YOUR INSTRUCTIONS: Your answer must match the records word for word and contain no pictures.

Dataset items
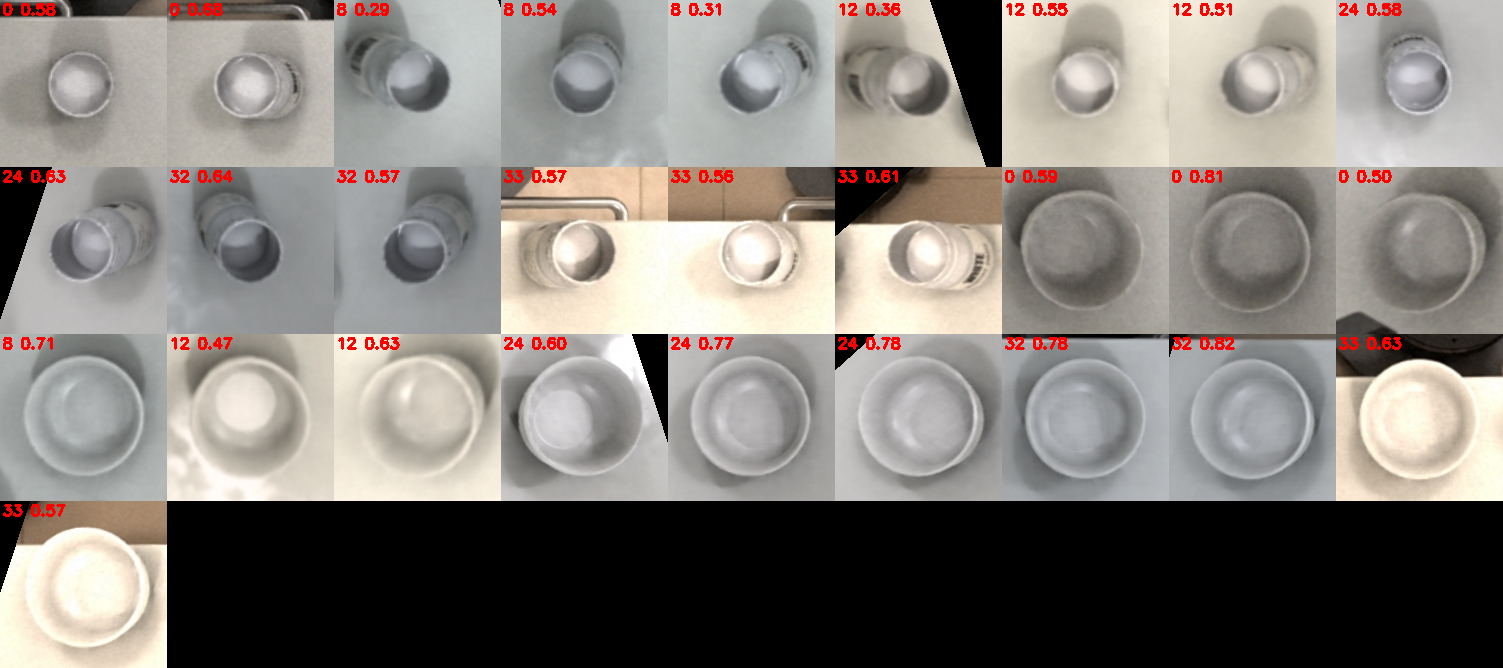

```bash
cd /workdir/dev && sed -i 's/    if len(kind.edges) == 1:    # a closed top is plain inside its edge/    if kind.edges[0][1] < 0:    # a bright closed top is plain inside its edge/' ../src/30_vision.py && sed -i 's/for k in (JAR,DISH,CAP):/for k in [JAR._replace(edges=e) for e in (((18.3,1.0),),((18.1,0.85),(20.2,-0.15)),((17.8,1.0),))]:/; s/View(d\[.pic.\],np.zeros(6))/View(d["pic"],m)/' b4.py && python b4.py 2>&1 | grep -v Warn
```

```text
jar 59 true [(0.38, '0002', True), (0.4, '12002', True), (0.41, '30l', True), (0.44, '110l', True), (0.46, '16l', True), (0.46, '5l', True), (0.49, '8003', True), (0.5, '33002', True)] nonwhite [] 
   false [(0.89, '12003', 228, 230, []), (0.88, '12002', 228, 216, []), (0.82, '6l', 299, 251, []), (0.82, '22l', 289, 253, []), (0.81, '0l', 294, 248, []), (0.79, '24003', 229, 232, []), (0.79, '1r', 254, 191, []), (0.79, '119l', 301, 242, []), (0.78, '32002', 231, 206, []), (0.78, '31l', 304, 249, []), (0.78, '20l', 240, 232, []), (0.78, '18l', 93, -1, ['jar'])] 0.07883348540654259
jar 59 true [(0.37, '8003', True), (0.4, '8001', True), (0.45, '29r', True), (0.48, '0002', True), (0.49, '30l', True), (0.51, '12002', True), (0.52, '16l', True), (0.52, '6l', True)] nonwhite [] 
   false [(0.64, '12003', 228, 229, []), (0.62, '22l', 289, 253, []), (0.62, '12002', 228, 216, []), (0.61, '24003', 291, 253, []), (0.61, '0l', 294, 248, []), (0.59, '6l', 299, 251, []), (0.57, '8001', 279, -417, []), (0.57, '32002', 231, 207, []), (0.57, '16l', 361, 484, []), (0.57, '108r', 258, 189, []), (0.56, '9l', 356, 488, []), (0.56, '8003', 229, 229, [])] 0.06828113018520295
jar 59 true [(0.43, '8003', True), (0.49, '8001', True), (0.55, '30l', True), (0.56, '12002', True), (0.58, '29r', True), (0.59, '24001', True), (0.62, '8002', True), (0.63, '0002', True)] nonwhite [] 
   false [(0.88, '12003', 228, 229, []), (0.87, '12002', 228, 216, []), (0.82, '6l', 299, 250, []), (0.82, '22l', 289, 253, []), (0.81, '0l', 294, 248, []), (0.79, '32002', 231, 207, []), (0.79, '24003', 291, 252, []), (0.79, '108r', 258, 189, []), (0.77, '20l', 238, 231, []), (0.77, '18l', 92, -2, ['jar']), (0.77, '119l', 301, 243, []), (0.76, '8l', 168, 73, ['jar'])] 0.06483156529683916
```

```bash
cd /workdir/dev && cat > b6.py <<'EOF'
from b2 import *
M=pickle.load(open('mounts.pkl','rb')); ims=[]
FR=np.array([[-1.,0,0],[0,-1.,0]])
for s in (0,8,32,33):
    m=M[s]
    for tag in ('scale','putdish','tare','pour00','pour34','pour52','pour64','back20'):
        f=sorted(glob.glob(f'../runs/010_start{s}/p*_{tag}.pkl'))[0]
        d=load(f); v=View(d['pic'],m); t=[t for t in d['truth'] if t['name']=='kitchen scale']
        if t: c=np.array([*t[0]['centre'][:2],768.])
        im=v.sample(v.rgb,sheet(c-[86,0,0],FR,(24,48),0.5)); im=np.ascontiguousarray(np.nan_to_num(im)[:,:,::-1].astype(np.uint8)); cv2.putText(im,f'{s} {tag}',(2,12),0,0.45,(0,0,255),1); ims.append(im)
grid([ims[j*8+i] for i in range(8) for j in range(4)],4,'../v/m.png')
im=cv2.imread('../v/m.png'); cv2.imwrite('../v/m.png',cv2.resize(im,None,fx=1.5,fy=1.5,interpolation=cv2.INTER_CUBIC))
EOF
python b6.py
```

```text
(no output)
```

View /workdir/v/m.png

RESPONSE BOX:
```bash
cd /workdir/dev && sed -i 's/    if len(kind.edges) == 1:    # a closed top is plain inside its edge/    if kind.edges[0][1] < 0:    # a bright closed top is plain inside its edge/' ../src/30_vision.py && sed -i 's/for k in (JAR,DISH,CAP):/for k in [JAR._replace(edges=e) for e in (((18.3,1.0),),((18.1,0.85),(20.2,-0.15)),((17.8,1.0),))]:/; s/View(d\[.pic.\],np.zeros(6))/View(d["pic"],m)/' b4.py && python b4.py 2>&1 | grep -v Warn
```

```text
jar 59 true [(0.38, '0002', True), (0.4, '12002', True), (0.41, '30l', True), (0.44, '110l', True), (0.46, '16l', True), (0.46, '5l', True), (0.49, '8003', True), (0.5, '33002', True)] nonwhite [] 
   false [(0.89, '12003', 228, 230, []), (0.88, '12002', 228, 216, []), (0.82, '6l', 299, 251, []), (0.82, '22l', 289, 253, []), (0.81, '0l', 294, 248, []), (0.79, '24003', 229, 232, []), (0.79, '1r', 254, 191, []), (0.79, '119l', 301, 242, []), (0.78, '32002', 231, 206, []), (0.78, '31l', 304, 249, []), (0.78, '20l', 240, 232, []), (0.78, '18l', 93, -1, ['jar'])] 0.07883348540654259
jar 59 true [(0.37, '8003', True), (0.4, '8001', True), (0.45, '29r', True), (0.48, '0002', True), (0.49, '30l', True), (0.51, '12002', True), (0.52, '16l', True), (0.52, '6l', True)] nonwhite [] 
   false [(0.64, '12003', 228, 229, []), (0.62, '22l', 289, 253, []), (0.62, '12002', 228, 216, []), (0.61, '24003', 291, 253, []), (0.61, '0l', 294, 248, []), (0.59, '6l', 299, 251, []), (0.57, '8001', 279, -417, []), (0.57, '32002', 231, 207, []), (0.57, '16l', 361, 484, []), (0.57, '108r', 258, 189, []), (0.56, '9l', 356, 488, []), (0.56, '8003', 229, 229, [])] 0.06828113018520295
jar 59 true [(0.43, '8003', True), (0.49, '8001', True), (0.55, '30l', True), (0.56, '12002', True), (0.58, '29r', True), (0.59, '24001', True), (0.62, '8002', True), (0.63, '0002', True)] nonwhite [] 
   false [(0.88, '12003', 228, 229, []), (0.87, '12002', 228, 216, []), (0.82, '6l', 299, 250, []), (0.82, '22l', 289, 253, []), (0.81, '0l', 294, 248, []), (0.79, '32002', 231, 207, []), (0.79, '24003', 291, 252, []), (0.79, '108r', 258, 189, []), (0.77, '20l', 238, 231, []), (0.77, '18l', 92, -2, ['jar']), (0.77, '119l', 301, 243, []), (0.76, '8l', 168, 73, ['jar'])] 0.06483156529683916
```

```bash
cd /workdir/dev && cat > b6.py <<'EOF'
from b2 import *
M=pickle.load(open('mounts.pkl','rb')); ims=[]
FR=np.array([[-1.,0,0],[0,-1.,0]])
for s in (0,8,32,33):
    m=M[s]
    for tag in ('scale','putdish','tare','pour00','pour34','pour52','pour64','back20'):
        f=sorted(glob.glob(f'../runs/010_start{s}/p*_{tag}.pkl'))[0]
        d=load(f); v=View(d['pic'],m); t=[t for t in d['truth'] if t['name']=='kitchen scale']
        if t: c=np.array([*t[0]['centre'][:2],768.])
        im=v.sample(v.rgb,sheet(c-[86,0,0],FR,(24,48),0.5)); im=np.ascontiguousarray(np.nan_to_num(im)[:,:,::-1].astype(np.uint8)); cv2.putText(im,f'{s} {tag}',(2,12),0,0.45,(0,0,255),1); ims.append(im)
grid([ims[j*8+i] for i in range(8) for j in range(4)],4,'../v/m.png')
im=cv2.imread('../v/m.png'); cv2.imwrite('../v/m.png',cv2.resize(im,None,fx=1.5,fy=1.5,interpolation=cv2.INTER_CUBIC))
EOF
python b6.py
```

```text
(no output)
```

View /workdir/v/m.png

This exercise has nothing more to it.